Where on earth did Bailey Zimmerman, Old Dominion, and Brett Eldredge come from? The Venn diagram of people who listen to those songs and people who listen to nearly everything else on the list cannot overlap by much!

I’m sure there are people who love those three artists, and perhaps they’re all lovely people. But I’m guessing anybody with those three songs on their playlist and not complaining would be upset to get my playlist for completely different reasons.

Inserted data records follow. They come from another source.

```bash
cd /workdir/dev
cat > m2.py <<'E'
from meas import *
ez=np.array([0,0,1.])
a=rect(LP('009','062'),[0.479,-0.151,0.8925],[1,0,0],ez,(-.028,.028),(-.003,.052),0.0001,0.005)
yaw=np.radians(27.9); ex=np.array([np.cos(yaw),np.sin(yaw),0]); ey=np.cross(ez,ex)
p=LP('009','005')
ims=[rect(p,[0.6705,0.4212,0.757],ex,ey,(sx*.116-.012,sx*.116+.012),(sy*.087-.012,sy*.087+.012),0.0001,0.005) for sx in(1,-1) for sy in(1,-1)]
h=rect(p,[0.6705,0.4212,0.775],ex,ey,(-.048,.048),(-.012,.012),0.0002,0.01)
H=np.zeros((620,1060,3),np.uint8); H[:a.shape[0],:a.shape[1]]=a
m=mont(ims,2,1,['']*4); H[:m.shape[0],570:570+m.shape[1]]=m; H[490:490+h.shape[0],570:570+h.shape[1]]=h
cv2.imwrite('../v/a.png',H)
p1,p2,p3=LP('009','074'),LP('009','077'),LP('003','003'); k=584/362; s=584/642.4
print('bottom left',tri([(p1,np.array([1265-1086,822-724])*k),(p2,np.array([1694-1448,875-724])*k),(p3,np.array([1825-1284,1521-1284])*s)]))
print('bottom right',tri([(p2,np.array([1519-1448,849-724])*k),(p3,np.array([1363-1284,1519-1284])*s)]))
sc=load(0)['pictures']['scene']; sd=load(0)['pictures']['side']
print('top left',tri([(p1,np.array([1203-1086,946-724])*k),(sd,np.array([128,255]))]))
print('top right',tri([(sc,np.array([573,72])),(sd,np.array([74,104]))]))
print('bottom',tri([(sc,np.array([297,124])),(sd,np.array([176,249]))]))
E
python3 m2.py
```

It’s like Sesame Street: three of these things don’t belong here.

Food: sushi 

I know people are dieting, so I’ll mark this as sensitive, but really I just enjoyed an amazing lunch at Tokyo One in Plano, Texas.

@CARROT prepared for the loss of Dark Sky by advertising and launching in “Dark Sky” mode, with a very familiar layout and using Dark Sky’s API as it’s source. That API will stop working after March, of course. Thanks, Apple.

I decided there was no point in paying to use an award-winning app and limiting it like that, so I switched to the normal Carrot “smart layout” which changes based on time of day and weather conditions.

It’s nice so far.

I’m still salty about Apple shutting down Dark Sky, don’t mind me.

I did become a paying customer of @CARROT yesterday, so yay for the non-megacorps.